On a recent dog walk I noticed a strip of paper with the words “Lettering and Centering Ruler” caught up on a tree branch. It was a jig for centering headlines for a poster up to 30 inches wide. The subtitle read, “Relax! It’s not as hard as you think.”
The exact origin of the word ‘jig’ is unknown. It is thought to have come from the French giguer, “to dance” and to most it means a lively dance in triple time. In the hand of a crafts person however, a jig is a device or template used to hold work in place or, for guiding a tool. Calligraphers and bookbinders make and use jigs for any number of book making activities. Using a jig or a premeasured template is easier, quicker, and more precise than measuring and marking each time with a ruler, especially when doing repetitive activities.
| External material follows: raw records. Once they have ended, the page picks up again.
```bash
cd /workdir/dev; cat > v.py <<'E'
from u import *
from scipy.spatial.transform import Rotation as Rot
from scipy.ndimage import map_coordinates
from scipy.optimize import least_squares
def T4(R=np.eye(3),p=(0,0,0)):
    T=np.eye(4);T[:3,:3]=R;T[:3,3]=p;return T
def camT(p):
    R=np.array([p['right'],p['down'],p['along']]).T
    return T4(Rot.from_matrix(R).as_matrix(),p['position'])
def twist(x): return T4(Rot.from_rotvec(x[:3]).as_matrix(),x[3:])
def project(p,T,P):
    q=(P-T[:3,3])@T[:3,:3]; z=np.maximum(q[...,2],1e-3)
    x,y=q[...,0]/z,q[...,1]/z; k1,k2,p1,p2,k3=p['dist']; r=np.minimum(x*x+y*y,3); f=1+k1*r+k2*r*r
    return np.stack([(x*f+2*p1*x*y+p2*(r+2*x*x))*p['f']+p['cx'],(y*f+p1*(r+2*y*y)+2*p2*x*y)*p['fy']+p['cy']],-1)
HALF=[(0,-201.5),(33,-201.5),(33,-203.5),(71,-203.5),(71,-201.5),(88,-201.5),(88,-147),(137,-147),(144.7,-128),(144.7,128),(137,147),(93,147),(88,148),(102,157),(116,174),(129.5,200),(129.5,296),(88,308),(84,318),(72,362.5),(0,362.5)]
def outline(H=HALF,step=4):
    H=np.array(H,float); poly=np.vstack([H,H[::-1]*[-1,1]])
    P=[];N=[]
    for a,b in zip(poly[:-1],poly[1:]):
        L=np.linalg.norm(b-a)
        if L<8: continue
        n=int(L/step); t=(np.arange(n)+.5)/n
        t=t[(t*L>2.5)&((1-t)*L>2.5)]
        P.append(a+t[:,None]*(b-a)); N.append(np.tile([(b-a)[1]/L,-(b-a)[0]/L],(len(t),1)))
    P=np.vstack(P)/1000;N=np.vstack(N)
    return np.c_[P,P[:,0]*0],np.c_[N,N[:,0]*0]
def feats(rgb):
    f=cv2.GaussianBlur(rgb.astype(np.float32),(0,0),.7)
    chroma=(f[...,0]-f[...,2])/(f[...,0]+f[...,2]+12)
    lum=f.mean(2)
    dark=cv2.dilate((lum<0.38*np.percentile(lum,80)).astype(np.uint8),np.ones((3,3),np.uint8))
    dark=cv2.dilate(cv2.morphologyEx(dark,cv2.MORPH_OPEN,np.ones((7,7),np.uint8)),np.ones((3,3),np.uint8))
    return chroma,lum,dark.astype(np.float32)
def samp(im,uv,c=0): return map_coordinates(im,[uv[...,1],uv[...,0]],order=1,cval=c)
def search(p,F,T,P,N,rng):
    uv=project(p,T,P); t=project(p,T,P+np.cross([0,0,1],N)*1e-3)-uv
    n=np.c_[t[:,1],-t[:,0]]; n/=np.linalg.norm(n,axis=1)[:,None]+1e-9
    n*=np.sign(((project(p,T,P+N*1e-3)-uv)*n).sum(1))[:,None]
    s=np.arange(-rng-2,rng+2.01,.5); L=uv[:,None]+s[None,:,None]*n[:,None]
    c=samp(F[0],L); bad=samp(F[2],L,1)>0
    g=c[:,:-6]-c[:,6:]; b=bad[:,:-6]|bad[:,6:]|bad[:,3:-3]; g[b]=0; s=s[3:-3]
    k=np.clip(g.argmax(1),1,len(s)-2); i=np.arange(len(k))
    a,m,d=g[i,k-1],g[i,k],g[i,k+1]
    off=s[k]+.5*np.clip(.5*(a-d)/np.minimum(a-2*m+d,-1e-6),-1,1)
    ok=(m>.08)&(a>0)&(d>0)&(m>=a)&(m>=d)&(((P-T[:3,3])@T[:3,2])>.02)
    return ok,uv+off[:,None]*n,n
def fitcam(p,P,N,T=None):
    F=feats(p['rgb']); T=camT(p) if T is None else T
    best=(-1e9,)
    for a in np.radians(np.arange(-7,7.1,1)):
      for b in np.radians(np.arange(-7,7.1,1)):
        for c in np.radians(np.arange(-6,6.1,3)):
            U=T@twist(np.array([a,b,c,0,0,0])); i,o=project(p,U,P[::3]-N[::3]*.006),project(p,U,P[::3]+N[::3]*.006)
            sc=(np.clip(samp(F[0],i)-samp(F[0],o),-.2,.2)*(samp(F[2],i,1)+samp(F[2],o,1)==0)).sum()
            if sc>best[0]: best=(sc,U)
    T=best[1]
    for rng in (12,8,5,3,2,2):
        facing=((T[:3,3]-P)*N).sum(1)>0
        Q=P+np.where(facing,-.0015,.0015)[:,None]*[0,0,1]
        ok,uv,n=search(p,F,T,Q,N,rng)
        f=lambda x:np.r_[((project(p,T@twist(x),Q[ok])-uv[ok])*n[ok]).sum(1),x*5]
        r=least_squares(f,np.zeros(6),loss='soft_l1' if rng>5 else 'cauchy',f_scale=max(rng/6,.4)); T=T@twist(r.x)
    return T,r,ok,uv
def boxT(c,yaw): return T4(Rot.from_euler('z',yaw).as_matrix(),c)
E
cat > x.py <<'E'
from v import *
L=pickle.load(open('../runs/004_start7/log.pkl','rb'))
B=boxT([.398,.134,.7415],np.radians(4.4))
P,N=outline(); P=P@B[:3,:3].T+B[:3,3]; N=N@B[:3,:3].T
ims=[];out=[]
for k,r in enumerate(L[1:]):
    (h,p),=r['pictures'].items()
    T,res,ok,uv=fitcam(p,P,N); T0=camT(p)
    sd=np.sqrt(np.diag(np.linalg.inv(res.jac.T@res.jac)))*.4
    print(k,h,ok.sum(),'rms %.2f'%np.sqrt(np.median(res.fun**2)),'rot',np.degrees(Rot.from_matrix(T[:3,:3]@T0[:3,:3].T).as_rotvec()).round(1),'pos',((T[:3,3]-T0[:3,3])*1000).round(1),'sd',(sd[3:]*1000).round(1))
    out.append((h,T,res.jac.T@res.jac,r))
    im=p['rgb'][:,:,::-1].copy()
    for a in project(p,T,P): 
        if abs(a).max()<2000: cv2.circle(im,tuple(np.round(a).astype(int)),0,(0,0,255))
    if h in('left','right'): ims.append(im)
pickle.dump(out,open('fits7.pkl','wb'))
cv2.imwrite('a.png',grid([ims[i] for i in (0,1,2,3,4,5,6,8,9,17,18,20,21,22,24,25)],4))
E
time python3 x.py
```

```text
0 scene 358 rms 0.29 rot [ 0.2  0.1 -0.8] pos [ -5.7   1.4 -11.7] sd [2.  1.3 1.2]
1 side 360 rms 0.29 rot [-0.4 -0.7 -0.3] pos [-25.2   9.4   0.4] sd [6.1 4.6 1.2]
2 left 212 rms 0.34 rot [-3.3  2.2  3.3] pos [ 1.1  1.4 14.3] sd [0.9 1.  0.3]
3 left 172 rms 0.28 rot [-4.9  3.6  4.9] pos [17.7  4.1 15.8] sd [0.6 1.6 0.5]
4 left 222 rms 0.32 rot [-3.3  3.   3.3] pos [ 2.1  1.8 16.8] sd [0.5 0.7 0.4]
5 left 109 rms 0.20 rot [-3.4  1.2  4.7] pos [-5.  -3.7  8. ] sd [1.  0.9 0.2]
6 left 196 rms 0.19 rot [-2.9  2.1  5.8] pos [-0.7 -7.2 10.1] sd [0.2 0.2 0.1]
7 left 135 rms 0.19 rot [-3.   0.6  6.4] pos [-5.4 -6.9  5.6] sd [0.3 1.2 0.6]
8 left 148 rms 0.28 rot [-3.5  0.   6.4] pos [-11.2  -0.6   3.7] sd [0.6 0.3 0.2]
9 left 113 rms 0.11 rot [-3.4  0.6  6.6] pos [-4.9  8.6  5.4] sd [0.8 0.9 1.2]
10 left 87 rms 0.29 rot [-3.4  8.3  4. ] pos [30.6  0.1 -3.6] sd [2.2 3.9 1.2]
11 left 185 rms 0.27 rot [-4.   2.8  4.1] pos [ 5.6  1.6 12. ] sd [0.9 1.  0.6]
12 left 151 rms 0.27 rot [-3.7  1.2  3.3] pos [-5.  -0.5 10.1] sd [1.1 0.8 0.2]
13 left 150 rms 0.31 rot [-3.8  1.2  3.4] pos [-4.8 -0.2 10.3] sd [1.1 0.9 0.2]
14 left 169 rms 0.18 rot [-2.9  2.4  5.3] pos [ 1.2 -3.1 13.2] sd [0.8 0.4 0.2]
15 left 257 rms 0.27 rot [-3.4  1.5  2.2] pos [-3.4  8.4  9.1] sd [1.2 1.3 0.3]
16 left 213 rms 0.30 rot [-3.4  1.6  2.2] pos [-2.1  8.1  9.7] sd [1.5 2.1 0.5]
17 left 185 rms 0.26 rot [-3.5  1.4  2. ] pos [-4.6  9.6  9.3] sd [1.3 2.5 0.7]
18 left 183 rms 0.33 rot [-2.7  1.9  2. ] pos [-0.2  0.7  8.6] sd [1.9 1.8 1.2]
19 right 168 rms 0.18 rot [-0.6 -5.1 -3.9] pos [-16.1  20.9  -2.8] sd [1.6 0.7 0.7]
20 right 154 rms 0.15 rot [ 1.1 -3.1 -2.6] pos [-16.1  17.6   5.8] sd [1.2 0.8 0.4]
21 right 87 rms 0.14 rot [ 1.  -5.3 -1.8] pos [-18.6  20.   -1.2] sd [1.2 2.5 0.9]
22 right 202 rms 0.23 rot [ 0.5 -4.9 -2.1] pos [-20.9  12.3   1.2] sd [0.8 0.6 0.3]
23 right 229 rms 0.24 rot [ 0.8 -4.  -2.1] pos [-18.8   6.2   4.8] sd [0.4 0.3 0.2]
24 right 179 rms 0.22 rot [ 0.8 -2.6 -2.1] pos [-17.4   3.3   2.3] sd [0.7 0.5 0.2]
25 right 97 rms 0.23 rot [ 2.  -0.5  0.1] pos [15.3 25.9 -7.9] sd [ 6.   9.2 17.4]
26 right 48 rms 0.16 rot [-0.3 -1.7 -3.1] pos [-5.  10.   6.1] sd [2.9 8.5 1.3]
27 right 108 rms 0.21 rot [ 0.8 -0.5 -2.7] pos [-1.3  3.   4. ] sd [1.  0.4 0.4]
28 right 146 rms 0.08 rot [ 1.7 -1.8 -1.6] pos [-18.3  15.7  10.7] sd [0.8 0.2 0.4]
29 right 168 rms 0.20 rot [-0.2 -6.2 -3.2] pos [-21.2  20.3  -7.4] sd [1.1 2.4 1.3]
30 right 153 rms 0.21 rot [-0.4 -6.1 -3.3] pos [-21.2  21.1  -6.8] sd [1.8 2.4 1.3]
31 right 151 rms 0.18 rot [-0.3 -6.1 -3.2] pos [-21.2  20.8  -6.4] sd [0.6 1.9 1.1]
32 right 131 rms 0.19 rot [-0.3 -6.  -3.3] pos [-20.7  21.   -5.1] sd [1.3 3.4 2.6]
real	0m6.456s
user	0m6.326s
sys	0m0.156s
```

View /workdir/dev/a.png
Below are a few examples of the types of jigs I use in assembling a manuscript book.
This layout jig is made of mat board. The frame has been cut to a specified page layout for a book. I simply place the frame on the recto and trace around the inside of the frame with a pencil and then flip to the verso and repeat. This marks off the page margins and encloses the page area for lettering and painting.
A 2-ply board jig is used to emboss and de-boss curvilinear lines and creates a fluid form on handmade paper.
A punching jig identifies where to punch sewing holes on the inside of each gathering of papers. Place the notch at the head of each signature for punching to insure that the sewing holes will line up on the spine.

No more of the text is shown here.